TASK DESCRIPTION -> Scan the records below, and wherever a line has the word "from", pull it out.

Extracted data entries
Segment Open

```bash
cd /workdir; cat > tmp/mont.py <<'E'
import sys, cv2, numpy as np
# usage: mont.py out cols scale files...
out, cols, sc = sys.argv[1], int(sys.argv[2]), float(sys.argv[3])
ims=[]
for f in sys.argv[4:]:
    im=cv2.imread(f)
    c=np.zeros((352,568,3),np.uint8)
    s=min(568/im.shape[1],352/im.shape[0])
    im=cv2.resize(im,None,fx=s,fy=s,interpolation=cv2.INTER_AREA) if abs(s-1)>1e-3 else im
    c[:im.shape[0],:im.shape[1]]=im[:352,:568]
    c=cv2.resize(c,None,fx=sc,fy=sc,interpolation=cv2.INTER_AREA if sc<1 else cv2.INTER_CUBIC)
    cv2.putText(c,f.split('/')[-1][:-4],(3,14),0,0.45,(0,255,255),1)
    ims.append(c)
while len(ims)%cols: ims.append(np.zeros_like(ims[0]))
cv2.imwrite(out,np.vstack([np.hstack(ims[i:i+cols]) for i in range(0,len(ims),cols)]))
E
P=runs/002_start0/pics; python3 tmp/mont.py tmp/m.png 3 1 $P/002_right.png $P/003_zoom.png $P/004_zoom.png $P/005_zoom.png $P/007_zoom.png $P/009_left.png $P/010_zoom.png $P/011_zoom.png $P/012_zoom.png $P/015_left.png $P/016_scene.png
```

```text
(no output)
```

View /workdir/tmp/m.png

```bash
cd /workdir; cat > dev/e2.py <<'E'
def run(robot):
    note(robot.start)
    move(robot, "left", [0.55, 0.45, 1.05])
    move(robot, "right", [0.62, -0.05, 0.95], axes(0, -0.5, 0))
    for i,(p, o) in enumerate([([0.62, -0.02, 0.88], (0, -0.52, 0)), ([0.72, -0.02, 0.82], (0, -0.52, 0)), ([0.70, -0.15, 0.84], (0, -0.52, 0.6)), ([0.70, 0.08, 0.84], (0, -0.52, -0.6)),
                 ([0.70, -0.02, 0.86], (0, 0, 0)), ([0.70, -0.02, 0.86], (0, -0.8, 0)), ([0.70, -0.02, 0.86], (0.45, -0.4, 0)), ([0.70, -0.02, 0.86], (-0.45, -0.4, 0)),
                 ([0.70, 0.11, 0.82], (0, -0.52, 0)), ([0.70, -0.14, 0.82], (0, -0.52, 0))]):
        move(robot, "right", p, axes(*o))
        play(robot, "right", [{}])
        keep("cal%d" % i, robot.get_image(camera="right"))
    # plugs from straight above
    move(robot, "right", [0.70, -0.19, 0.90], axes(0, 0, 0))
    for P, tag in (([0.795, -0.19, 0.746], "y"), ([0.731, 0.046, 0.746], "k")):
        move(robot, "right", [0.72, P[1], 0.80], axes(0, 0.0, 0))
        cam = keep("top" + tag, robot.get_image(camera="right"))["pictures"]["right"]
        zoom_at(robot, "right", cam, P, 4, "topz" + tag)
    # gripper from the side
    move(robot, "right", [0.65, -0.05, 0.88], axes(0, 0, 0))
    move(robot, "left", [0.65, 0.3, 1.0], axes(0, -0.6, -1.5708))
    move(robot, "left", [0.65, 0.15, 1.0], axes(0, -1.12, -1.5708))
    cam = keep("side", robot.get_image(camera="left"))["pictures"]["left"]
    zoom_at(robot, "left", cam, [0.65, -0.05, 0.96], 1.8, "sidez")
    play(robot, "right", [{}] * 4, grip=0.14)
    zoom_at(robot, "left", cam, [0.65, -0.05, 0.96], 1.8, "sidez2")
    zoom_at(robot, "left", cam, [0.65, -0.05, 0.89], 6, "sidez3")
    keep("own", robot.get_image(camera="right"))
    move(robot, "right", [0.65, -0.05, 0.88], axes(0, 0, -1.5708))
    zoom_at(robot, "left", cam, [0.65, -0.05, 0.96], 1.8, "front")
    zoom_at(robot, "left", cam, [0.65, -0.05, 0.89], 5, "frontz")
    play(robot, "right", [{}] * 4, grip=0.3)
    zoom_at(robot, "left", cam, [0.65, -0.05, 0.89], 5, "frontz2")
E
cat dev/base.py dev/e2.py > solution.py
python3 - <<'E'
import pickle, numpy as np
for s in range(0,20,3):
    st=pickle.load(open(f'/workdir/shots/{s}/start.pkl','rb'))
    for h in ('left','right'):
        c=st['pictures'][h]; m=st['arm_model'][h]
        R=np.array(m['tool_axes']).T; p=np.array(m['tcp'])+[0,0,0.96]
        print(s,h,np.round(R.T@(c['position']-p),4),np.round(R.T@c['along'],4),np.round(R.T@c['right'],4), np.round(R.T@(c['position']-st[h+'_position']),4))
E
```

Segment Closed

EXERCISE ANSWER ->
    # plugs from straight above
    # gripper from the side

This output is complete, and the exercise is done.